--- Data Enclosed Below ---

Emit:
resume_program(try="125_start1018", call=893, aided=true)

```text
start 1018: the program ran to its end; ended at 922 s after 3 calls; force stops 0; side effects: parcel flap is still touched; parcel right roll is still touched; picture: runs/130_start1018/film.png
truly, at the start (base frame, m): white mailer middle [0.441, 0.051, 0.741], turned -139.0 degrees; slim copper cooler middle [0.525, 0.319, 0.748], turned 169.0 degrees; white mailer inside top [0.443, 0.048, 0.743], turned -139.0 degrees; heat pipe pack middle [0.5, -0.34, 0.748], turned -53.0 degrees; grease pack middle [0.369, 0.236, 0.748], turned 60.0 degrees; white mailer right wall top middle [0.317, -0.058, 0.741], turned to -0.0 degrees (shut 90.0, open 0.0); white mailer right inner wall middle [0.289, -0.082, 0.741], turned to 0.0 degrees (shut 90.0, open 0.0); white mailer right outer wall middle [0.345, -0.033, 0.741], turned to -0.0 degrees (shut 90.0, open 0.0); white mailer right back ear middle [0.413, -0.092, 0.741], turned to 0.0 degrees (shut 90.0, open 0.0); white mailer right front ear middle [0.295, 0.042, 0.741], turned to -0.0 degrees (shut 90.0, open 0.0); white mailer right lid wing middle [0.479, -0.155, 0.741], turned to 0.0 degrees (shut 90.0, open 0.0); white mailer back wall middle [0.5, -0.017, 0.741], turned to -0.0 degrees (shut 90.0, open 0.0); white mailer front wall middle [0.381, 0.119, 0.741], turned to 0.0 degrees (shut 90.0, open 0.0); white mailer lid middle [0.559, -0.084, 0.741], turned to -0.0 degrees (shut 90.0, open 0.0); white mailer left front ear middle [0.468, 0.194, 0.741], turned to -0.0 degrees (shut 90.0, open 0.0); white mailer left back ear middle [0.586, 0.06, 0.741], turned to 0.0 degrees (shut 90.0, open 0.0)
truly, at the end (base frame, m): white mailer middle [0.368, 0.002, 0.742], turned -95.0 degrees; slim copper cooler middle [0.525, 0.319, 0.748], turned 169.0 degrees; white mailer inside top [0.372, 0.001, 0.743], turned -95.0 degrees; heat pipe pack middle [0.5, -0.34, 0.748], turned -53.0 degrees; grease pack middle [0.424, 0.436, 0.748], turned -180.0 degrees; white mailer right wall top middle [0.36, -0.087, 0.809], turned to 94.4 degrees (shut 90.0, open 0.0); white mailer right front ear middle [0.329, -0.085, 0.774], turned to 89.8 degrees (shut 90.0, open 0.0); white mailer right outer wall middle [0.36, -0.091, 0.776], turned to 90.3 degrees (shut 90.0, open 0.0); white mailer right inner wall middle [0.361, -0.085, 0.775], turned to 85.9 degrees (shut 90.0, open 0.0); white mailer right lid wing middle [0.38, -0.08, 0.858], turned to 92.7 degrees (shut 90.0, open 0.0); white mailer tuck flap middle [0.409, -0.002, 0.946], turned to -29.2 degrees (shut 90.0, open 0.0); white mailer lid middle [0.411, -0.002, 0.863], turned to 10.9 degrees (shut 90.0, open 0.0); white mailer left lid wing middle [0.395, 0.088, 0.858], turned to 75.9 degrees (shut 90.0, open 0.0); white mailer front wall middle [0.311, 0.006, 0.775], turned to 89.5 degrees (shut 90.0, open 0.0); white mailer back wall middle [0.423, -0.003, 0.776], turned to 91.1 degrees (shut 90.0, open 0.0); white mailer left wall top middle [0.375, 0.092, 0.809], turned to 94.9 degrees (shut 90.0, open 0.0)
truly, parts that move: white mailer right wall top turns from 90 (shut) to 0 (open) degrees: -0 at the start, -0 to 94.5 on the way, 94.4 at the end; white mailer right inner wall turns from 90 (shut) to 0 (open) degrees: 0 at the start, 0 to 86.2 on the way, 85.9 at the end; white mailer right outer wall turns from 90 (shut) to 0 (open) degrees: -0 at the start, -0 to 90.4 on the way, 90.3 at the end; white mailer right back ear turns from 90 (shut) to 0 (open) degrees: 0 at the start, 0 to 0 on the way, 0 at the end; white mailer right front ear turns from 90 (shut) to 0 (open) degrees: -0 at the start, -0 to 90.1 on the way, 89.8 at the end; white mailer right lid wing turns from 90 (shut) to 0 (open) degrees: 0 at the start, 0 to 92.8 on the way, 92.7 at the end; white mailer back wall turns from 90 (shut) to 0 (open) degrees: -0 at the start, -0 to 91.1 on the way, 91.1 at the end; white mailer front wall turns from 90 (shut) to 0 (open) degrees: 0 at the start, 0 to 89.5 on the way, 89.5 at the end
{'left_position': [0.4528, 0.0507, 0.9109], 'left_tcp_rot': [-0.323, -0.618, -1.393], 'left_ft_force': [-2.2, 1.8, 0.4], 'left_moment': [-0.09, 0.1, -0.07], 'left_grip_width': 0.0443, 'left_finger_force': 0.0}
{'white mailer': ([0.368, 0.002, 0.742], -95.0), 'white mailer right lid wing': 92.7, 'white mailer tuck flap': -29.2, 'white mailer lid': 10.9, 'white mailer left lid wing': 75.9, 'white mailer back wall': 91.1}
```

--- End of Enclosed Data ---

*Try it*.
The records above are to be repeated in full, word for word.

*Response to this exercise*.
Emit:
resume_program(try="125_start1018", call=893, aided=true)

```text
start 1018: the program ran to its end; ended at 922 s after 3 calls; force stops 0; side effects: parcel flap is still touched; parcel right roll is still touched; picture: runs/130_start1018/film.png
truly, at the start (base frame, m): white mailer middle [0.441, 0.051, 0.741], turned -139.0 degrees; slim copper cooler middle [0.525, 0.319, 0.748], turned 169.0 degrees; white mailer inside top [0.443, 0.048, 0.743], turned -139.0 degrees; heat pipe pack middle [0.5, -0.34, 0.748], turned -53.0 degrees; grease pack middle [0.369, 0.236, 0.748], turned 60.0 degrees; white mailer right wall top middle [0.317, -0.058, 0.741], turned to -0.0 degrees (shut 90.0, open 0.0); white mailer right inner wall middle [0.289, -0.082, 0.741], turned to 0.0 degrees (shut 90.0, open 0.0); white mailer right outer wall middle [0.345, -0.033, 0.741], turned to -0.0 degrees (shut 90.0, open 0.0); white mailer right back ear middle [0.413, -0.092, 0.741], turned to 0.0 degrees (shut 90.0, open 0.0); white mailer right front ear middle [0.295, 0.042, 0.741], turned to -0.0 degrees (shut 90.0, open 0.0); white mailer right lid wing middle [0.479, -0.155, 0.741], turned to 0.0 degrees (shut 90.0, open 0.0); white mailer back wall middle [0.5, -0.017, 0.741], turned to -0.0 degrees (shut 90.0, open 0.0); white mailer front wall middle [0.381, 0.119, 0.741], turned to 0.0 degrees (shut 90.0, open 0.0); white mailer lid middle [0.559, -0.084, 0.741], turned to -0.0 degrees (shut 90.0, open 0.0); white mailer left front ear middle [0.468, 0.194, 0.741], turned to -0.0 degrees (shut 90.0, open 0.0); white mailer left back ear middle [0.586, 0.06, 0.741], turned to 0.0 degrees (shut 90.0, open 0.0)
truly, at the end (base frame, m): white mailer middle [0.368, 0.002, 0.742], turned -95.0 degrees; slim copper cooler middle [0.525, 0.319, 0.748], turned 169.0 degrees; white mailer inside top [0.372, 0.001, 0.743], turned -95.0 degrees; heat pipe pack middle [0.5, -0.34, 0.748], turned -53.0 degrees; grease pack middle [0.424, 0.436, 0.748], turned -180.0 degrees; white mailer right wall top middle [0.36, -0.087, 0.809], turned to 94.4 degrees (shut 90.0, open 0.0); white mailer right front ear middle [0.329, -0.085, 0.774], turned to 89.8 degrees (shut 90.0, open 0.0); white mailer right outer wall middle [0.36, -0.091, 0.776], turned to 90.3 degrees (shut 90.0, open 0.0); white mailer right inner wall middle [0.361, -0.085, 0.775], turned to 85.9 degrees (shut 90.0, open 0.0); white mailer right lid wing middle [0.38, -0.08, 0.858], turned to 92.7 degrees (shut 90.0, open 0.0); white mailer tuck flap middle [0.409, -0.002, 0.946], turned to -29.2 degrees (shut 90.0, open 0.0); white mailer lid middle [0.411, -0.002, 0.863], turned to 10.9 degrees (shut 90.0, open 0.0); white mailer left lid wing middle [0.395, 0.088, 0.858], turned to 75.9 degrees (shut 90.0, open 0.0); white mailer front wall middle [0.311, 0.006, 0.775], turned to 89.5 degrees (shut 90.0, open 0.0); white mailer back wall middle [0.423, -0.003, 0.776], turned to 91.1 degrees (shut 90.0, open 0.0); white mailer left wall top middle [0.375, 0.092, 0.809], turned to 94.9 degrees (shut 90.0, open 0.0)
truly, parts that move: white mailer right wall top turns from 90 (shut) to 0 (open) degrees: -0 at the start, -0 to 94.5 on the way, 94.4 at the end; white mailer right inner wall turns from 90 (shut) to 0 (open) degrees: 0 at the start, 0 to 86.2 on the way, 85.9 at the end; white mailer right outer wall turns from 90 (shut) to 0 (open) degrees: -0 at the start, -0 to 90.4 on the way, 90.3 at the end; white mailer right back ear turns from 90 (shut) to 0 (open) degrees: 0 at the start, 0 to 0 on the way, 0 at the end; white mailer right front ear turns from 90 (shut) to 0 (open) degrees: -0 at the start, -0 to 90.1 on the way, 89.8 at the end; white mailer right lid wing turns from 90 (shut) to 0 (open) degrees: 0 at the start, 0 to 92.8 on the way, 92.7 at the end; white mailer back wall turns from 90 (shut) to 0 (open) degrees: -0 at the start, -0 to 91.1 on the way, 91.1 at the end; white mailer front wall turns from 90 (shut) to 0 (open) degrees: 0 at the start, 0 to 89.5 on the way, 89.5 at the end
{'left_position': [0.4528, 0.0507, 0.9109], 'left_tcp_rot': [-0.323, -0.618, -1.393], 'left_ft_force': [-2.2, 1.8, 0.4], 'left_moment': [-0.09, 0.1, -0.07], 'left_grip_width': 0.0443, 'left_finger_force': 0.0}
{'white mailer': ([0.368, 0.002, 0.742], -95.0), 'white mailer right lid wing': 92.7, 'white mailer tuck flap': -29.2, 'white mailer lid': 10.9, 'white mailer left lid wing': 75.9, 'white mailer back wall': 91.1}
```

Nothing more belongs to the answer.